RENCONTRES D’APRÈS MINUIT
Le jeune cinéaste né en 1989 a fait ses premières armes bigger than life dans la ville grise et bétonnée du Havre. Avec sa sœur, Justine Langlois, actrice dans tous ses films, il commence par parodier des clips de rap ou de R&B (« Je mettais des faux seins et on refaisait Full Moon de Brandy en version un peu ratée », se souvient-elle) tout en se nourrissant des frasques délirantes des Looney Tunes et des combats musclés de la série Buffy contre les vampires. Au lycée, il découvre le Freaks de Tod Browning (1932), développant déjà un goût pour l’étrange.
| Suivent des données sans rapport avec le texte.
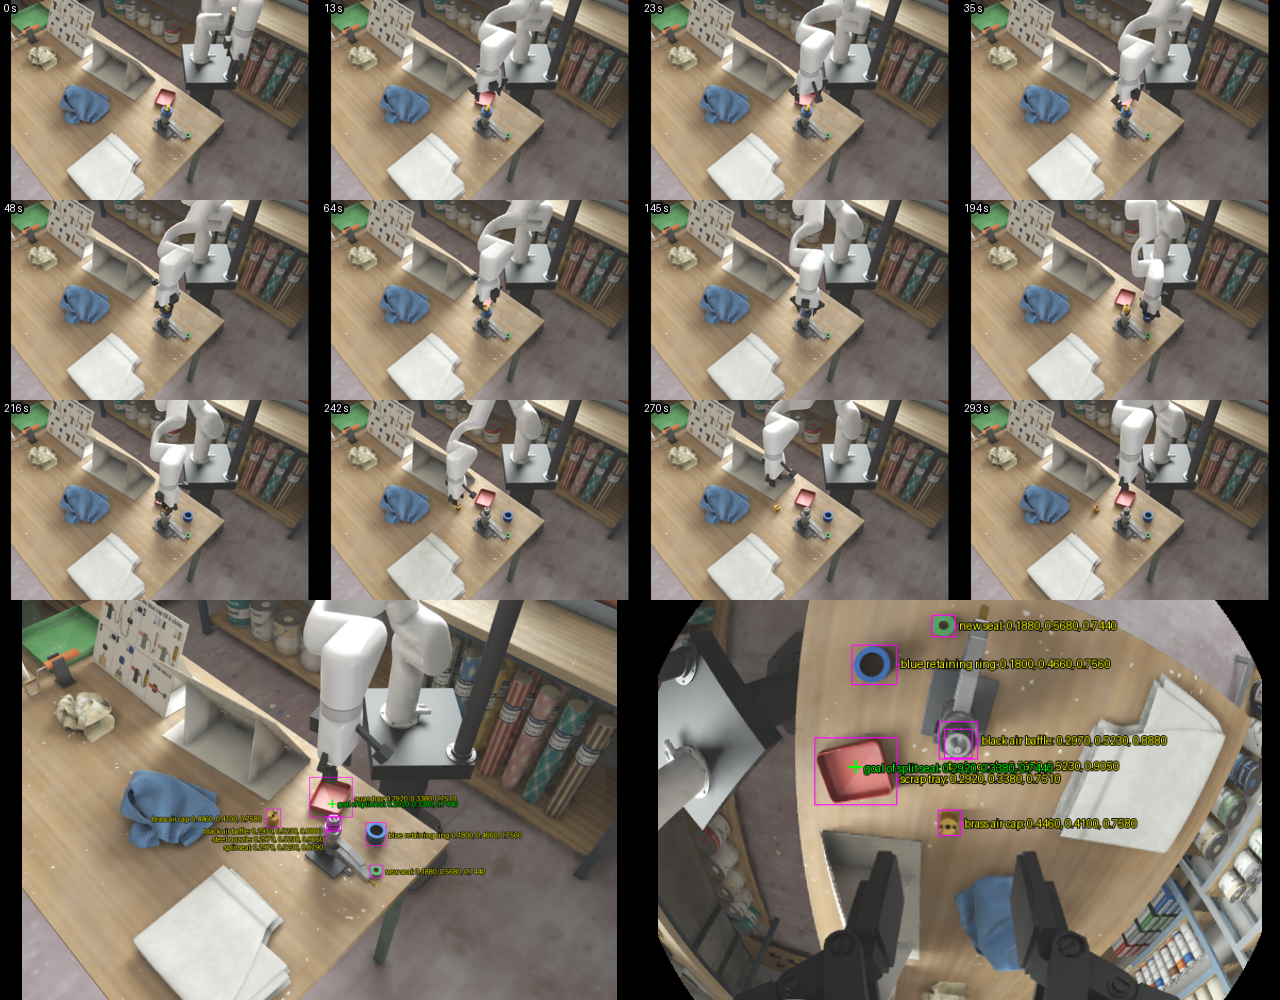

Arrivé dans la capitale en 2007 pour suivre des études de cinéma à Paris-VIII puis à l’École nationale supérieure d’art de Paris-Cergy, il fréquente ce qui va devenir son gang. Le programmateur Pipi de Frèche, l’actrice et scénariste Carlotta Coco, la musicienne et DJ Nana Benamer, les modèles et performeuses Raya Martigny et Dustin Muchuvitz, le graphiste Cadinette, la poétesse Esmé Planchon… « Notre petite bande est très liée par nos origines sociales, on est toutes enfants de prolos, et on déteste les bourgeois », précise Naelle Dariya, actrice dans plusieurs films de Langlois et créatrice des soirées trans Shemale Trouble.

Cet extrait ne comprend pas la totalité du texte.